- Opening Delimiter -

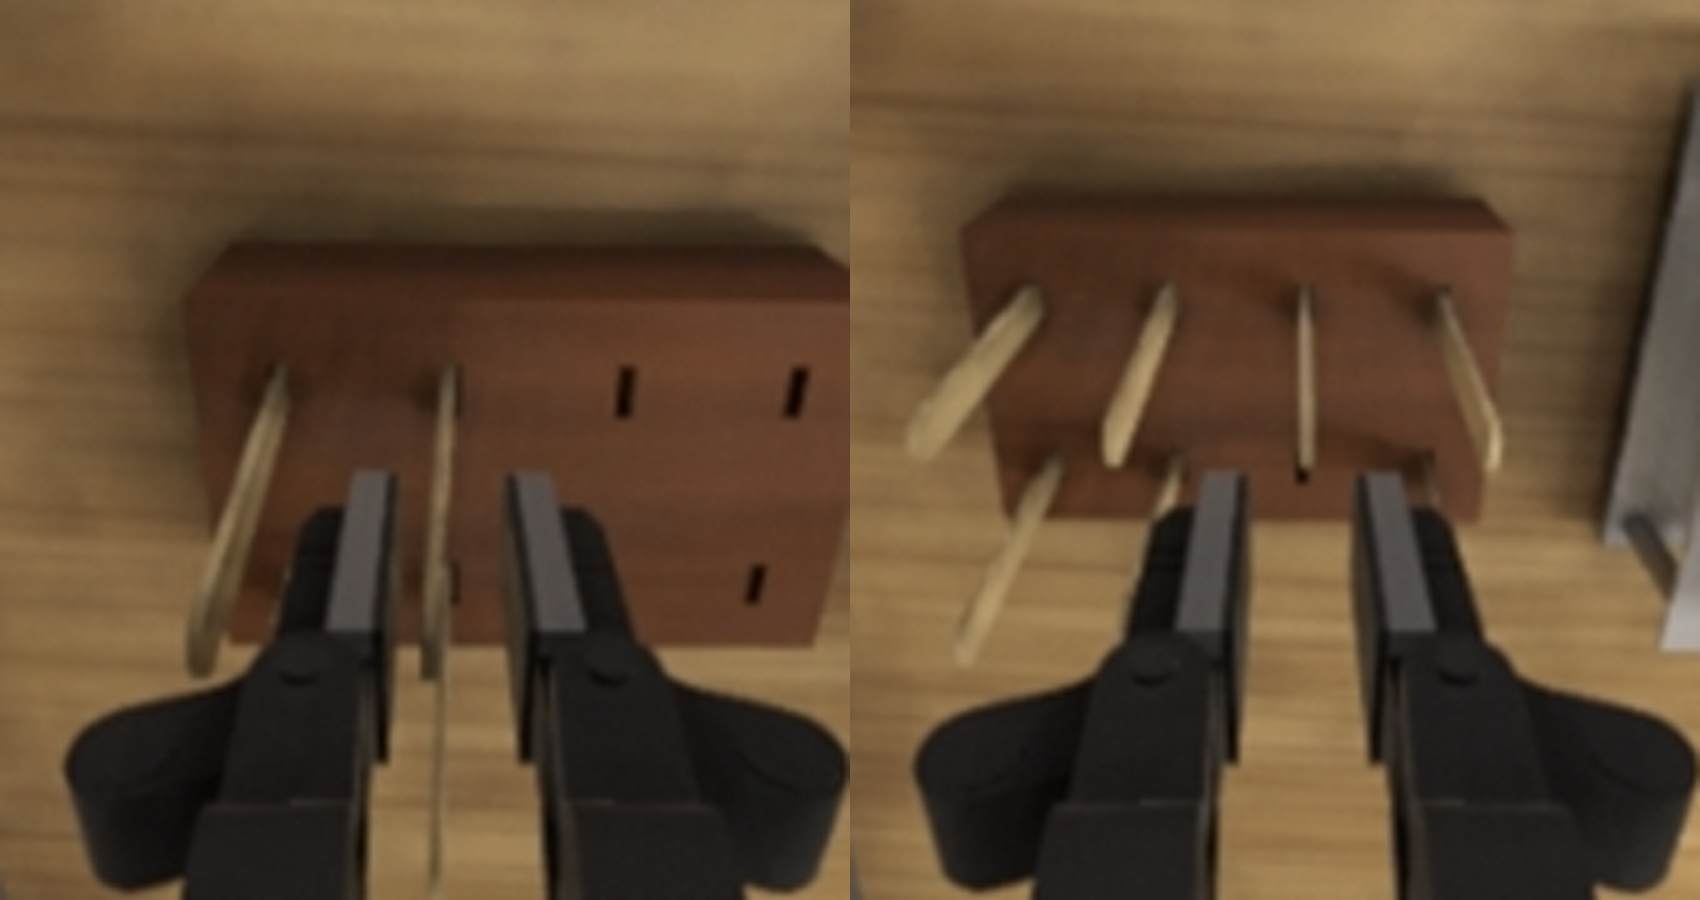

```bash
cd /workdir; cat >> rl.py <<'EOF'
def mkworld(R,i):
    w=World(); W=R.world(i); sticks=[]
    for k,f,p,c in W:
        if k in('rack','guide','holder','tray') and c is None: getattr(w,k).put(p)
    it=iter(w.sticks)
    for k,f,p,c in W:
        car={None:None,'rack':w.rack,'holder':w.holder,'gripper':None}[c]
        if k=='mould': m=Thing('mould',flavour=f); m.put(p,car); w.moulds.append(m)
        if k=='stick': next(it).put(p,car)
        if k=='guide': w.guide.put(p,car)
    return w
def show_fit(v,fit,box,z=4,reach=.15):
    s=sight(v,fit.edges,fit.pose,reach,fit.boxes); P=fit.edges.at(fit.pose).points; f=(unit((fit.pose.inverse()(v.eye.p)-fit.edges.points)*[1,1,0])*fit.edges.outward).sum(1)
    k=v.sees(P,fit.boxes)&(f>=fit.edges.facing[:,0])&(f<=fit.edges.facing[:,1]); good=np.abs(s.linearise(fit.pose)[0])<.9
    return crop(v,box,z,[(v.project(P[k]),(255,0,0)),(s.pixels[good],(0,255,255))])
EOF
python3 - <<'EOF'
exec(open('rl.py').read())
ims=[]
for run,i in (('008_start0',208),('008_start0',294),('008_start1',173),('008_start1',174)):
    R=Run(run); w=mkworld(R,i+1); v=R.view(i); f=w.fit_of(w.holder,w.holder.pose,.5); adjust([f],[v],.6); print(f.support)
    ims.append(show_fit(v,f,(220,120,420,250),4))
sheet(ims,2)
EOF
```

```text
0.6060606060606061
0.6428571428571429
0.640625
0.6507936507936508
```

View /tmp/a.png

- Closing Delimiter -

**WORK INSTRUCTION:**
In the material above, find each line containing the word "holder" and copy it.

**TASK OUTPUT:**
        if k in('rack','guide','holder','tray') and c is None: getattr(w,k).put(p)
        car={None:None,'rack':w.rack,'holder':w.holder,'gripper':None}[c]
    R=Run(run); w=mkworld(R,i+1); v=R.view(i); f=w.fit_of(w.holder,w.holder.pose,.5); adjust([f],[v],.6); print(f.support)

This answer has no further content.